On 05/02/2017 08:20 AM, Martin McCormick wrote:
> I know that the picture I have in my
> head is a board with an IDE connector on one side and a usb port
> on the other where one installs the thumb drive. It looks like an
> IDE drive to the mother board.
>
> 	The systems which will use the adaptors can't boot off of
> their usb2.0 ports and even if they did, they would be so slow
> that one wouldn't probably be too happy with the results.
>
> 	When using the IDE-SATA adaptors, these systems actually
> respond to shell commands and key presses much faster than they
> did using an electro mechanical IDE drive because they are always
> running at full speed so a seek to anywhere is governed by the
> bus speed and not how fast the heads physically move.
>
> 	Anyway, the reason I didn't just order one is to make
> sure that we aren't talking about the other direction. I have one
> of those and it works fairly well when one wants to format a SATA
> drive or work with an old IDE drive.

On 05/02/2017 09:41 AM, Martin McCormick wrote:
> Thanks for responding. I failed to mention that those SATA disks
> were SSD disks so it probably makes more sense to just buy some
> replacement drives as the IDE-SATA adaptors are still good.

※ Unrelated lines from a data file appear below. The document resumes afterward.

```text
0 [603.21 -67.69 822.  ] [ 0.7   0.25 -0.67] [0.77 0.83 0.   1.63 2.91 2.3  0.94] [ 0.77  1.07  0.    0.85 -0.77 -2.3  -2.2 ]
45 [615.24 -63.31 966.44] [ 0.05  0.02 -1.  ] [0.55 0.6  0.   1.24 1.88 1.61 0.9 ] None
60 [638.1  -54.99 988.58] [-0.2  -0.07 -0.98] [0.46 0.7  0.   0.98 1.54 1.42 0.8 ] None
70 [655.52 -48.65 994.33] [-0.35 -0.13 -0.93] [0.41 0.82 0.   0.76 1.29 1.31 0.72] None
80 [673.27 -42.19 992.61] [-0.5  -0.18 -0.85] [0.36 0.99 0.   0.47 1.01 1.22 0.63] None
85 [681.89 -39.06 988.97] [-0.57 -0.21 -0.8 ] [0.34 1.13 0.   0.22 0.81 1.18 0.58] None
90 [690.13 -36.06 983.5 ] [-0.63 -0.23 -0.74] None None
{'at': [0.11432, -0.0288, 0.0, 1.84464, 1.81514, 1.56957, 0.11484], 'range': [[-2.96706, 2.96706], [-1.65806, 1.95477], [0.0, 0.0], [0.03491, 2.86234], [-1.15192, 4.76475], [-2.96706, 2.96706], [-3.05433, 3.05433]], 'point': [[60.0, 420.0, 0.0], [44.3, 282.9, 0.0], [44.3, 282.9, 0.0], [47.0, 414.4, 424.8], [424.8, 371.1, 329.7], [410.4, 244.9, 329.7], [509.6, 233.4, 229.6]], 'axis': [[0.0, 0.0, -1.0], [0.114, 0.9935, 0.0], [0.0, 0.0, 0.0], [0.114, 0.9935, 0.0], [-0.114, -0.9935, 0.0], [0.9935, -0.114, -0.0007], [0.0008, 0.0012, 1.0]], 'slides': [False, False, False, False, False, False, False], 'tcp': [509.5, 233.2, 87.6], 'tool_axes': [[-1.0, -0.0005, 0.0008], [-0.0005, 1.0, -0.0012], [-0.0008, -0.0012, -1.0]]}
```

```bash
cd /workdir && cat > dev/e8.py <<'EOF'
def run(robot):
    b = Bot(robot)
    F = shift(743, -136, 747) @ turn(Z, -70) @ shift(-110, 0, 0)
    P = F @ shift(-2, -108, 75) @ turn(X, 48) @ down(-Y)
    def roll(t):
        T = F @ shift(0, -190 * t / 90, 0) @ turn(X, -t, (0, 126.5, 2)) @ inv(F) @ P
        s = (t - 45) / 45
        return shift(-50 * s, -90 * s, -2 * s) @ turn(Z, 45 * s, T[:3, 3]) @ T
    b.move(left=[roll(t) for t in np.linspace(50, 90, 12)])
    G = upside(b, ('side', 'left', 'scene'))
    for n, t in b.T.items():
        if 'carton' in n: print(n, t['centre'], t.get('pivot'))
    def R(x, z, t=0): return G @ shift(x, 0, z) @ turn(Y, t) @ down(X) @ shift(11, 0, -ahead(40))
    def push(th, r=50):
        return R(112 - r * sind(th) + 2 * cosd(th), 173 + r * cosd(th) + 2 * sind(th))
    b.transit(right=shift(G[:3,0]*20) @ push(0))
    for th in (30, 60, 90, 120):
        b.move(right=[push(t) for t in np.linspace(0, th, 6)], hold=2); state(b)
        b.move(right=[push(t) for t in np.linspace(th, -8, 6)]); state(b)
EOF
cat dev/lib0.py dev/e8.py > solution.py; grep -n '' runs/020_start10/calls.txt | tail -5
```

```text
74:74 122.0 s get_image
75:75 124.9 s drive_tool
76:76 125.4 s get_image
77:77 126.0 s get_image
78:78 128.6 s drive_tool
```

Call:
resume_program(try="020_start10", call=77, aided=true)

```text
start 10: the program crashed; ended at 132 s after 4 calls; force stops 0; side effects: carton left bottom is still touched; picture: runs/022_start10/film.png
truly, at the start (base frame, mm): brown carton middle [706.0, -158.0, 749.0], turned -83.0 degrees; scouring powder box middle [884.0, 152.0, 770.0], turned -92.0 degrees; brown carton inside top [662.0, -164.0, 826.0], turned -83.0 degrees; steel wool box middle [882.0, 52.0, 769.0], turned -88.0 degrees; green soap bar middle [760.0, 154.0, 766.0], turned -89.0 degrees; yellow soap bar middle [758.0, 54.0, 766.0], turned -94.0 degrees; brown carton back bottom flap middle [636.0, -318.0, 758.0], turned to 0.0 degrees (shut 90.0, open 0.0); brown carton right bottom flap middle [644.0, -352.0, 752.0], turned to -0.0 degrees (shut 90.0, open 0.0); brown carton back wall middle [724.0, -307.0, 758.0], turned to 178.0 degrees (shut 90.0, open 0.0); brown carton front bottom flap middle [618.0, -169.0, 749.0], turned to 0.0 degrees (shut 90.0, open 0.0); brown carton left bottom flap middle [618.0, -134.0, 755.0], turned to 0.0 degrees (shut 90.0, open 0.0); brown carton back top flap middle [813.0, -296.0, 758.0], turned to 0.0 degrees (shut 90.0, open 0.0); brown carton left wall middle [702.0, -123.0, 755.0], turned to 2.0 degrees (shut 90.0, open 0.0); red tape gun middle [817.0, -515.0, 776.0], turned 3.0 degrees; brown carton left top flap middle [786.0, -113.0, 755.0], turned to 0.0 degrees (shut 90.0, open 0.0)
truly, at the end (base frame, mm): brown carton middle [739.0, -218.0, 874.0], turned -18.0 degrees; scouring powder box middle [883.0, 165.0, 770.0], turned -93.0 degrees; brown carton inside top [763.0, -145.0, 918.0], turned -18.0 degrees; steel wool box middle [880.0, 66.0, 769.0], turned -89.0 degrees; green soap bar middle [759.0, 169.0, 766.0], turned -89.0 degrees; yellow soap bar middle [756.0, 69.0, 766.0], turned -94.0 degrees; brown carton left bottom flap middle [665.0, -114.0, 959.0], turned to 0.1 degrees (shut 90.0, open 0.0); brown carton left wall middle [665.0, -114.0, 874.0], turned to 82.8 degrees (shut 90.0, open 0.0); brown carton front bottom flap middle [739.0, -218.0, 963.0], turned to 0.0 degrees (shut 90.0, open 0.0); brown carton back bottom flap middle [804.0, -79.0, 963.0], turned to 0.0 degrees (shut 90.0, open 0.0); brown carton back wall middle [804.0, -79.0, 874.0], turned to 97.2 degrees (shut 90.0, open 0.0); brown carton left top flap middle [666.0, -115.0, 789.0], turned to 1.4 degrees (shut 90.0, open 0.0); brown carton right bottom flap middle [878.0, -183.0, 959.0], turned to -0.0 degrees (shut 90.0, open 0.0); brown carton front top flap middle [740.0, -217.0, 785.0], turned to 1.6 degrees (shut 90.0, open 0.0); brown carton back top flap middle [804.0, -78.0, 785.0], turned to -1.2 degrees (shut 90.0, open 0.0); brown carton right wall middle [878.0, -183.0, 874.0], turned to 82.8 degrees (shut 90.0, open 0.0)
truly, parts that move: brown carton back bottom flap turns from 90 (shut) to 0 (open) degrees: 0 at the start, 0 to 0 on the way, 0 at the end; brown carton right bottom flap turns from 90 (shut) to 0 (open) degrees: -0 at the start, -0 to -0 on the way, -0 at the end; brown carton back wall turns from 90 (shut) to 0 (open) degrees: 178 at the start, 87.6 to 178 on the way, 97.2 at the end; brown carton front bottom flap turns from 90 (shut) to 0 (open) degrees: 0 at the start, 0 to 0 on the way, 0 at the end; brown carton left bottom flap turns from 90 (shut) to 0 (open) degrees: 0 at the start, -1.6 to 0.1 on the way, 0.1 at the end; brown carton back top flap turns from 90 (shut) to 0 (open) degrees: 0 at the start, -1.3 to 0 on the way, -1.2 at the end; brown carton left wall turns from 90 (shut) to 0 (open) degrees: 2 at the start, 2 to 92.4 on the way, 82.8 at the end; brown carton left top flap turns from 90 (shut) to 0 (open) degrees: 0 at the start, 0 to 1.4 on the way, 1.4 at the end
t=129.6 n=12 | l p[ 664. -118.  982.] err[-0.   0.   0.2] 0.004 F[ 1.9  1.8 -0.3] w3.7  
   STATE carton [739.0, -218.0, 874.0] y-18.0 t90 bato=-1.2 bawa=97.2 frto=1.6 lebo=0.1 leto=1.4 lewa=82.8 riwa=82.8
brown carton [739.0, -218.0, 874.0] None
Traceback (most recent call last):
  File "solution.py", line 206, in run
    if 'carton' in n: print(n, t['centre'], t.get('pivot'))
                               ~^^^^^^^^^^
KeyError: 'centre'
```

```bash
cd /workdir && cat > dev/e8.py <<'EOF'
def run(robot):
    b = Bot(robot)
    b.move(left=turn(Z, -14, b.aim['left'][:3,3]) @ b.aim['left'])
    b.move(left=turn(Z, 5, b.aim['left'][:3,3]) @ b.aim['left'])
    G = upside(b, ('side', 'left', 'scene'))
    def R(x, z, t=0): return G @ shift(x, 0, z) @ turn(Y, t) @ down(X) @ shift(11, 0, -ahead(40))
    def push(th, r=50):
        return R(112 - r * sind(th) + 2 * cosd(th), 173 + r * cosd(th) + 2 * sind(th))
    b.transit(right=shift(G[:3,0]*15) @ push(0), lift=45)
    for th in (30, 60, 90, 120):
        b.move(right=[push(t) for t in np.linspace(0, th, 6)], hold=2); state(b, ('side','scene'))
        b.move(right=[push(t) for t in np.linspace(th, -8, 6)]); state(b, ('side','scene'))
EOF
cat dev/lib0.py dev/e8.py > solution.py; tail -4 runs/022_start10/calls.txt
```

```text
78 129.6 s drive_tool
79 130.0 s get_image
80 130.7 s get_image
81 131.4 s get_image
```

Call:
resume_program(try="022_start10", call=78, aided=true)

I use SanDisk Ultra Fit USB 3.0 16 GB flash drives (~$10 each) as Debian 7 system drives in P4 and newer systems. They come close to saturating the USB 2.0 ports on my older machines (~25 MB/s read and write). They work fine as a poor man's SSD for headless servers, but can get choppy for interactive use (notably, concurrent write loads).


IDE to SATA adapters and SATA SSD's are definitely going to be at or near the pinnacle of performance for your machines.


Other possibilities include:

1. Get a USB 3.0 flash drive and install Debian onto it using a capable computer. Then for each and every USB port on the target computer, plug in the USB flash drive with Debian and work through various combinations of BIOS settings to see if you can make it boot. STFW for the same make/model motherboard to see if anyone has figured it out.

2. Install a USB 3.0/PCI adapter that supports booting from USB flash drives and repeat #1 for its ports.

3.  Buy IDE flash modules or SSD's.

4.  Install a SATA/PCI host bus adapter (HBA) and buy SATA SSD's.


Understand that a given motherboard might have one or more PCI buses, and each bus might have one or more connectors. For maximum performance, you want only one adapter card on each PCI bus. (For PCIe, each connector usually has a dedicated bus.)